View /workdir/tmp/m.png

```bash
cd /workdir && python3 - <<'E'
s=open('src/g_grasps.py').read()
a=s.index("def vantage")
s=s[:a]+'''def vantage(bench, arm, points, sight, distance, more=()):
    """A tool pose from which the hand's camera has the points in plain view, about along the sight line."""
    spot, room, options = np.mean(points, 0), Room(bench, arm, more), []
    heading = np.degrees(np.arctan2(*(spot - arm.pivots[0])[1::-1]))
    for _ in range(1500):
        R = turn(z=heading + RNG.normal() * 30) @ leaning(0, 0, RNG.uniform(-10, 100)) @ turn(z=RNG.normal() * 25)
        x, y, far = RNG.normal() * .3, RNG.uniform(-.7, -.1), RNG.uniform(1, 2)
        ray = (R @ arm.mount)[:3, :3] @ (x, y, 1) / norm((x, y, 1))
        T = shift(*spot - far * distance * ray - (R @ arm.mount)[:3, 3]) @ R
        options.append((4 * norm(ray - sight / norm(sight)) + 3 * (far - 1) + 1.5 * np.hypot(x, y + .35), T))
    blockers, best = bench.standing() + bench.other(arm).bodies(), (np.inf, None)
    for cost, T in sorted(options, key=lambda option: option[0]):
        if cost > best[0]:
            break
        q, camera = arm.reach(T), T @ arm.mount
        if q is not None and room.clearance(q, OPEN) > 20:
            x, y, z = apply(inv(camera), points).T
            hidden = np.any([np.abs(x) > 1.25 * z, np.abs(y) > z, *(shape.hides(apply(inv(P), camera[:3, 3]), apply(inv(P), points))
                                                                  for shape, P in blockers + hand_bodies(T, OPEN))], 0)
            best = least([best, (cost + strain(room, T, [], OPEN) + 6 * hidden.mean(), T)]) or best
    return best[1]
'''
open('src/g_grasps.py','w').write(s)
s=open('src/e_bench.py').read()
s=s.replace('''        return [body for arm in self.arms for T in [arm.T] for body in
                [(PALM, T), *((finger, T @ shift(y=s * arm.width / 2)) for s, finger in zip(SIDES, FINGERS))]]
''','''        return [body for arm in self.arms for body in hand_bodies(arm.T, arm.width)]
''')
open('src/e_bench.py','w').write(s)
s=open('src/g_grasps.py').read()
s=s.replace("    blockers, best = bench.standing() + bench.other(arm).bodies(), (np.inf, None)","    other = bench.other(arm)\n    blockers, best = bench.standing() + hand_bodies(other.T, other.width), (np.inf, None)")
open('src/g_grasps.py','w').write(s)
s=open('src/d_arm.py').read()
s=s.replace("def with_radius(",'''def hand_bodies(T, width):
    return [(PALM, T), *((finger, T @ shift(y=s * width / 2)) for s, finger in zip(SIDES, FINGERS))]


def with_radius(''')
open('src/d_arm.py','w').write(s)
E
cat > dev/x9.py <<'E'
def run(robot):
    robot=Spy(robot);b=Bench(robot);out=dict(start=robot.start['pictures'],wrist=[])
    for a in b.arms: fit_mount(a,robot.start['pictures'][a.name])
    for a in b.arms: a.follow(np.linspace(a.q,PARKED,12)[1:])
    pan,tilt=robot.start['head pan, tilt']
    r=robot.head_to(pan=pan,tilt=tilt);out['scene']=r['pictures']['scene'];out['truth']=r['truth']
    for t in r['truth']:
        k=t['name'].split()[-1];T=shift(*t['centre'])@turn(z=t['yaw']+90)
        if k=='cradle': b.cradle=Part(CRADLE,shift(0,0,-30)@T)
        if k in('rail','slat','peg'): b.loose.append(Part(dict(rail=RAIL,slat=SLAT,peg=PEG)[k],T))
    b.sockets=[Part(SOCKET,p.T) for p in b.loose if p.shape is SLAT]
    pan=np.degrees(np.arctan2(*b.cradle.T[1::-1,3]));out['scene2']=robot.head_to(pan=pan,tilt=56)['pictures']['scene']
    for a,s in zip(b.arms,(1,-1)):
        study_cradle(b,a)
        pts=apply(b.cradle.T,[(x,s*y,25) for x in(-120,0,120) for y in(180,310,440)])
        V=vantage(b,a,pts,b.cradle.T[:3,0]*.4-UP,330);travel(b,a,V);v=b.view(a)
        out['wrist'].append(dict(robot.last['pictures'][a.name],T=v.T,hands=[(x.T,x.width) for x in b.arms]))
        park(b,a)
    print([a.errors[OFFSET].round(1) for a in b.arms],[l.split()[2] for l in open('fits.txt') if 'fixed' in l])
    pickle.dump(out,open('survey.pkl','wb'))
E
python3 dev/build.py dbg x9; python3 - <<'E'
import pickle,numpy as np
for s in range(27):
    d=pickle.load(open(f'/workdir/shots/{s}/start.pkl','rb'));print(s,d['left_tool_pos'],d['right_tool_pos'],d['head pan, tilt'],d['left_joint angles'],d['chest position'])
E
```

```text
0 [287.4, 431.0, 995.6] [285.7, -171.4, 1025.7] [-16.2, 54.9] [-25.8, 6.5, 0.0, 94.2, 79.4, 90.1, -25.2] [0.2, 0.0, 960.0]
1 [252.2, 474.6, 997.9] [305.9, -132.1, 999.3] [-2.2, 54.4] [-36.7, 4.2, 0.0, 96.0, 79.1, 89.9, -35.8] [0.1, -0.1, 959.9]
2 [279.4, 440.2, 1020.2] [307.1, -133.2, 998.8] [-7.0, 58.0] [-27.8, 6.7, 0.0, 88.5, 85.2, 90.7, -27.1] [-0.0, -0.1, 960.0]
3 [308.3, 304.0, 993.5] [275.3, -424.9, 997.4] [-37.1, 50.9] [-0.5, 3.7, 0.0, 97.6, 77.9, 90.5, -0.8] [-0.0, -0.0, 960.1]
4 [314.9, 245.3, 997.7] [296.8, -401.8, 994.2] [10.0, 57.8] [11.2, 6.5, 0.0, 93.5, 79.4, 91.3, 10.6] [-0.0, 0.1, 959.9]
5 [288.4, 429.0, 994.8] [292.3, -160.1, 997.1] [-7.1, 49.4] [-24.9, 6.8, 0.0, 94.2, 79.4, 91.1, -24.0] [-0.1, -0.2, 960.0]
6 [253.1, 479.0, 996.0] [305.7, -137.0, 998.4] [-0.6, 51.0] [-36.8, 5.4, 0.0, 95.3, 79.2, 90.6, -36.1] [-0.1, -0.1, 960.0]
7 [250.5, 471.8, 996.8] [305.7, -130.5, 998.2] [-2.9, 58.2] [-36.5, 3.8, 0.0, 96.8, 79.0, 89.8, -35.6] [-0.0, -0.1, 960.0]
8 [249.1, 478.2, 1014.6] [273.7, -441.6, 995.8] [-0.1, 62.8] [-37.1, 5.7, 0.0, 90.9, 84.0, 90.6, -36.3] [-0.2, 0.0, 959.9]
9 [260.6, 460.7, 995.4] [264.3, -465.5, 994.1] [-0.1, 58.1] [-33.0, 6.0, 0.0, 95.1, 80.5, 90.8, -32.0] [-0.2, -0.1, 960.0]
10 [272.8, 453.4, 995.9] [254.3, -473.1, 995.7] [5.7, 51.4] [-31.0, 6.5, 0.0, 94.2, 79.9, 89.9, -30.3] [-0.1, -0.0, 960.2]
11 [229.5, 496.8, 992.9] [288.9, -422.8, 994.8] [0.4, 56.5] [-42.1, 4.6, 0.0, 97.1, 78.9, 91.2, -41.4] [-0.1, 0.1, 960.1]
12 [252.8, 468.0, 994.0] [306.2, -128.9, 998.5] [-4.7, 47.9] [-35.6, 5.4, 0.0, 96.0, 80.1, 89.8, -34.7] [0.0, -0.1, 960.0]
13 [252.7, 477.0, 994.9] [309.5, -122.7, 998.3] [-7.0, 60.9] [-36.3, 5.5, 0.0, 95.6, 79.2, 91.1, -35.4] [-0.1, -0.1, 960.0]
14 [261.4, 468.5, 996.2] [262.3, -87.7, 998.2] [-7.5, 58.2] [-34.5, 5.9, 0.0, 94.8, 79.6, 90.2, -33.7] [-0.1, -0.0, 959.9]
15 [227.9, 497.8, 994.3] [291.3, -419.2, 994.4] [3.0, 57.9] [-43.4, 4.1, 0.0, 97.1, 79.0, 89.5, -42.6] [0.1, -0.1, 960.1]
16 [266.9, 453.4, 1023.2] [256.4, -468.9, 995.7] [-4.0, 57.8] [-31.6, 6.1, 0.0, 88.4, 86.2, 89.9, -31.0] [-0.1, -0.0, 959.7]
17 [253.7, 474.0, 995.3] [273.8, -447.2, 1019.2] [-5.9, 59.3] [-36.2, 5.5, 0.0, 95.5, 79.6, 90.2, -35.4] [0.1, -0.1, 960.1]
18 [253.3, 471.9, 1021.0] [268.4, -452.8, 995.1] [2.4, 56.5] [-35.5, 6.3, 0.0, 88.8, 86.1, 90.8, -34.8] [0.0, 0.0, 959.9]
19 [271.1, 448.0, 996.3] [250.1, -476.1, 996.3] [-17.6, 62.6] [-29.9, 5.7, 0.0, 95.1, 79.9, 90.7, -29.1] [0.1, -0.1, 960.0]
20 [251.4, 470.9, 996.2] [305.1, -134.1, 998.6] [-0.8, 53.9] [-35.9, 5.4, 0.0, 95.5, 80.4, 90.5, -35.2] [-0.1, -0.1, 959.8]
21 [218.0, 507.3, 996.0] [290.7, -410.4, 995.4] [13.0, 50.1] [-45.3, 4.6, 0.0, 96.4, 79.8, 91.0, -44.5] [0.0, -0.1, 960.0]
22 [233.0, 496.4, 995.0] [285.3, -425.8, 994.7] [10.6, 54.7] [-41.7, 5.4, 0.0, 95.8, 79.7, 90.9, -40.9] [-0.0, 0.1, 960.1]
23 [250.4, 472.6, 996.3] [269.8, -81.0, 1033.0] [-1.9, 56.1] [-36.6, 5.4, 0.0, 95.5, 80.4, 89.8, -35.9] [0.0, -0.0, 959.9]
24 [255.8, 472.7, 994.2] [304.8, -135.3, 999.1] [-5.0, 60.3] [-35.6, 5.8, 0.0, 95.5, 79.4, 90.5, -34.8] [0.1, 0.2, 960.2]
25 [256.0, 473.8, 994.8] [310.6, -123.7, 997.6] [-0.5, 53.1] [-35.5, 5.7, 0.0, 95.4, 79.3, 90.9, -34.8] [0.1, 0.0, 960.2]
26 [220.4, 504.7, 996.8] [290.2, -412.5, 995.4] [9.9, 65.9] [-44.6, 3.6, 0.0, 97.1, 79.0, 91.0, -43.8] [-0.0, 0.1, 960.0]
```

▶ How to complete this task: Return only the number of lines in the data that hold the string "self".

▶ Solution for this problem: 2